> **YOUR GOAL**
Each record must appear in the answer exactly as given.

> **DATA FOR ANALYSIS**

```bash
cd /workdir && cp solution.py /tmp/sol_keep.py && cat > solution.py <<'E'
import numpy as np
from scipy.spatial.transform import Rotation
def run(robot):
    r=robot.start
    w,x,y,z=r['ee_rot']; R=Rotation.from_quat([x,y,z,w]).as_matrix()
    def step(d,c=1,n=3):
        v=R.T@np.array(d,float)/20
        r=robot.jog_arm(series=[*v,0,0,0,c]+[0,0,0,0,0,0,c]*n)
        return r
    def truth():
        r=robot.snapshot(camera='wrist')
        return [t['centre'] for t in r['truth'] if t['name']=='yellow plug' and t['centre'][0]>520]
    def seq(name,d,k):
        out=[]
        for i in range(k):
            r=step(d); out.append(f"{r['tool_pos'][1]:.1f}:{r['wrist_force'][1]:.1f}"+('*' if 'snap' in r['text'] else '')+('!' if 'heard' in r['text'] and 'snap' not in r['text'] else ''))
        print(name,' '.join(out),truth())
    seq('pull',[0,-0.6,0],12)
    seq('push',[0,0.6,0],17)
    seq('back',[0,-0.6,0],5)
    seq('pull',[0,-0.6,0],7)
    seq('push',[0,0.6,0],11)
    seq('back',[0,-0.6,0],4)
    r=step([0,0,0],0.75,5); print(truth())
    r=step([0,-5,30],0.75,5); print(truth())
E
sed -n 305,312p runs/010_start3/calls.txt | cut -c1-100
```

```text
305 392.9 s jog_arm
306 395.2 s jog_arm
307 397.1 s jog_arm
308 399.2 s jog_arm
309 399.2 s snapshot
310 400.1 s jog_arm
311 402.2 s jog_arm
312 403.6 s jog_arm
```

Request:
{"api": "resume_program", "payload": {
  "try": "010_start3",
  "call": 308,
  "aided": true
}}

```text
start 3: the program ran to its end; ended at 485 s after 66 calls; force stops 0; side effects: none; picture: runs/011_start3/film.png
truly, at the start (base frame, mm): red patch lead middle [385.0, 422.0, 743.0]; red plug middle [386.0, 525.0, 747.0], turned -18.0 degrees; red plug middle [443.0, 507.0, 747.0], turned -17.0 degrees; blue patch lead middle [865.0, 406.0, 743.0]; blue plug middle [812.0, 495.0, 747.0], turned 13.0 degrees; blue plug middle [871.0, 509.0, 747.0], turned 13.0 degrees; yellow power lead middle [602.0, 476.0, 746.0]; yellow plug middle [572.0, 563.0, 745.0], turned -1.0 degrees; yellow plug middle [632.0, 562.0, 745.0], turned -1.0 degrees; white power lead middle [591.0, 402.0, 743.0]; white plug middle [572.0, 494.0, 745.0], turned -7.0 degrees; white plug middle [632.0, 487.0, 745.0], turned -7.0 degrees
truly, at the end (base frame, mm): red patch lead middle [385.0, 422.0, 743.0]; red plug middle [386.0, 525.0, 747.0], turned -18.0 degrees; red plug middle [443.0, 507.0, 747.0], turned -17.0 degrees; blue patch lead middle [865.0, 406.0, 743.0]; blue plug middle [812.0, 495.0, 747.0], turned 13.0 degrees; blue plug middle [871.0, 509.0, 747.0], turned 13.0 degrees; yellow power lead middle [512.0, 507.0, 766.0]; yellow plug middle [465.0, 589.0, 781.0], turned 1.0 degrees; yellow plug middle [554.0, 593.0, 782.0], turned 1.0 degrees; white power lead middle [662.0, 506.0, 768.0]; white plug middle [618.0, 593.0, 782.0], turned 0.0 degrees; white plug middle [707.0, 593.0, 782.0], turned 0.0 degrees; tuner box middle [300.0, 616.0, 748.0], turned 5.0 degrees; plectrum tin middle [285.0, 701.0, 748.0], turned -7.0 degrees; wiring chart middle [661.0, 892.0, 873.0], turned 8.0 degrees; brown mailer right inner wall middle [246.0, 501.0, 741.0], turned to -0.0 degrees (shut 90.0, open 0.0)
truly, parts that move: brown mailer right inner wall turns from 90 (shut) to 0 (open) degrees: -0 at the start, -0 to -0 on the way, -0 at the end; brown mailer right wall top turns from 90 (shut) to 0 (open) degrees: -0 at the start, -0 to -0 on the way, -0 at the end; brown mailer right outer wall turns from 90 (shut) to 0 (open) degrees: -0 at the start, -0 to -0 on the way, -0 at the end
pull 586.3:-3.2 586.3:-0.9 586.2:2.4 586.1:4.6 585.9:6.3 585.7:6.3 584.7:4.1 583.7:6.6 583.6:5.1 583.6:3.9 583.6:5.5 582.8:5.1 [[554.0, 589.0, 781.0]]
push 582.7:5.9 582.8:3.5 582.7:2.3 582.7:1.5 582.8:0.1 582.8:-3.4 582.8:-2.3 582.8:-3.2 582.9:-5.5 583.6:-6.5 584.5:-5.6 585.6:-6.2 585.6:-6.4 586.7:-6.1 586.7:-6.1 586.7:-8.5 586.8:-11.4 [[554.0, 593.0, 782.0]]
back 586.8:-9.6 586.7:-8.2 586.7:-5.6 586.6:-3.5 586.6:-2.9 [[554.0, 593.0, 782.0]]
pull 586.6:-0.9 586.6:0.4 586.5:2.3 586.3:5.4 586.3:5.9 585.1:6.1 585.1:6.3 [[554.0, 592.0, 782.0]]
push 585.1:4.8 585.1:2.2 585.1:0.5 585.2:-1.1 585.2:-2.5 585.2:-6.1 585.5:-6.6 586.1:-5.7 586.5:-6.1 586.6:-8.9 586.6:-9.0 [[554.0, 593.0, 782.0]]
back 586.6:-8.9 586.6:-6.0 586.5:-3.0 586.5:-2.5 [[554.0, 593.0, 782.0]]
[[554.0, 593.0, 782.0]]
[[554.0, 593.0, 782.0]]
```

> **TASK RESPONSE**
```bash
cd /workdir && cp solution.py /tmp/sol_keep.py && cat > solution.py <<'E'
import numpy as np
from scipy.spatial.transform import Rotation
def run(robot):
    r=robot.start
    w,x,y,z=r['ee_rot']; R=Rotation.from_quat([x,y,z,w]).as_matrix()
    def step(d,c=1,n=3):
        v=R.T@np.array(d,float)/20
        r=robot.jog_arm(series=[*v,0,0,0,c]+[0,0,0,0,0,0,c]*n)
        return r
    def truth():
        r=robot.snapshot(camera='wrist')
        return [t['centre'] for t in r['truth'] if t['name']=='yellow plug' and t['centre'][0]>520]
    def seq(name,d,k):
        out=[]
        for i in range(k):
            r=step(d); out.append(f"{r['tool_pos'][1]:.1f}:{r['wrist_force'][1]:.1f}"+('*' if 'snap' in r['text'] else '')+('!' if 'heard' in r['text'] and 'snap' not in r['text'] else ''))
        print(name,' '.join(out),truth())
    seq('pull',[0,-0.6,0],12)
    seq('push',[0,0.6,0],17)
    seq('back',[0,-0.6,0],5)
    seq('pull',[0,-0.6,0],7)
    seq('push',[0,0.6,0],11)
    seq('back',[0,-0.6,0],4)
    r=step([0,0,0],0.75,5); print(truth())
    r=step([0,-5,30],0.75,5); print(truth())
E
sed -n 305,312p runs/010_start3/calls.txt | cut -c1-100
```

```text
305 392.9 s jog_arm
306 395.2 s jog_arm
307 397.1 s jog_arm
308 399.2 s jog_arm
309 399.2 s snapshot
310 400.1 s jog_arm
311 402.2 s jog_arm
312 403.6 s jog_arm
```

Request:
{"api": "resume_program", "payload": {
  "try": "010_start3",
  "call": 308,
  "aided": true
}}

```text
start 3: the program ran to its end; ended at 485 s after 66 calls; force stops 0; side effects: none; picture: runs/011_start3/film.png
truly, at the start (base frame, mm): red patch lead middle [385.0, 422.0, 743.0]; red plug middle [386.0, 525.0, 747.0], turned -18.0 degrees; red plug middle [443.0, 507.0, 747.0], turned -17.0 degrees; blue patch lead middle [865.0, 406.0, 743.0]; blue plug middle [812.0, 495.0, 747.0], turned 13.0 degrees; blue plug middle [871.0, 509.0, 747.0], turned 13.0 degrees; yellow power lead middle [602.0, 476.0, 746.0]; yellow plug middle [572.0, 563.0, 745.0], turned -1.0 degrees; yellow plug middle [632.0, 562.0, 745.0], turned -1.0 degrees; white power lead middle [591.0, 402.0, 743.0]; white plug middle [572.0, 494.0, 745.0], turned -7.0 degrees; white plug middle [632.0, 487.0, 745.0], turned -7.0 degrees
truly, at the end (base frame, mm): red patch lead middle [385.0, 422.0, 743.0]; red plug middle [386.0, 525.0, 747.0], turned -18.0 degrees; red plug middle [443.0, 507.0, 747.0], turned -17.0 degrees; blue patch lead middle [865.0, 406.0, 743.0]; blue plug middle [812.0, 495.0, 747.0], turned 13.0 degrees; blue plug middle [871.0, 509.0, 747.0], turned 13.0 degrees; yellow power lead middle [512.0, 507.0, 766.0]; yellow plug middle [465.0, 589.0, 781.0], turned 1.0 degrees; yellow plug middle [554.0, 593.0, 782.0], turned 1.0 degrees; white power lead middle [662.0, 506.0, 768.0]; white plug middle [618.0, 593.0, 782.0], turned 0.0 degrees; white plug middle [707.0, 593.0, 782.0], turned 0.0 degrees; tuner box middle [300.0, 616.0, 748.0], turned 5.0 degrees; plectrum tin middle [285.0, 701.0, 748.0], turned -7.0 degrees; wiring chart middle [661.0, 892.0, 873.0], turned 8.0 degrees; brown mailer right inner wall middle [246.0, 501.0, 741.0], turned to -0.0 degrees (shut 90.0, open 0.0)
truly, parts that move: brown mailer right inner wall turns from 90 (shut) to 0 (open) degrees: -0 at the start, -0 to -0 on the way, -0 at the end; brown mailer right wall top turns from 90 (shut) to 0 (open) degrees: -0 at the start, -0 to -0 on the way, -0 at the end; brown mailer right outer wall turns from 90 (shut) to 0 (open) degrees: -0 at the start, -0 to -0 on the way, -0 at the end
pull 586.3:-3.2 586.3:-0.9 586.2:2.4 586.1:4.6 585.9:6.3 585.7:6.3 584.7:4.1 583.7:6.6 583.6:5.1 583.6:3.9 583.6:5.5 582.8:5.1 [[554.0, 589.0, 781.0]]
push 582.7:5.9 582.8:3.5 582.7:2.3 582.7:1.5 582.8:0.1 582.8:-3.4 582.8:-2.3 582.8:-3.2 582.9:-5.5 583.6:-6.5 584.5:-5.6 585.6:-6.2 585.6:-6.4 586.7:-6.1 586.7:-6.1 586.7:-8.5 586.8:-11.4 [[554.0, 593.0, 782.0]]
back 586.8:-9.6 586.7:-8.2 586.7:-5.6 586.6:-3.5 586.6:-2.9 [[554.0, 593.0, 782.0]]
pull 586.6:-0.9 586.6:0.4 586.5:2.3 586.3:5.4 586.3:5.9 585.1:6.1 585.1:6.3 [[554.0, 592.0, 782.0]]
push 585.1:4.8 585.1:2.2 585.1:0.5 585.2:-1.1 585.2:-2.5 585.2:-6.1 585.5:-6.6 586.1:-5.7 586.5:-6.1 586.6:-8.9 586.6:-9.0 [[554.0, 593.0, 782.0]]
back 586.6:-8.9 586.6:-6.0 586.5:-3.0 586.5:-2.5 [[554.0, 593.0, 782.0]]
[[554.0, 593.0, 782.0]]
[[554.0, 593.0, 782.0]]
```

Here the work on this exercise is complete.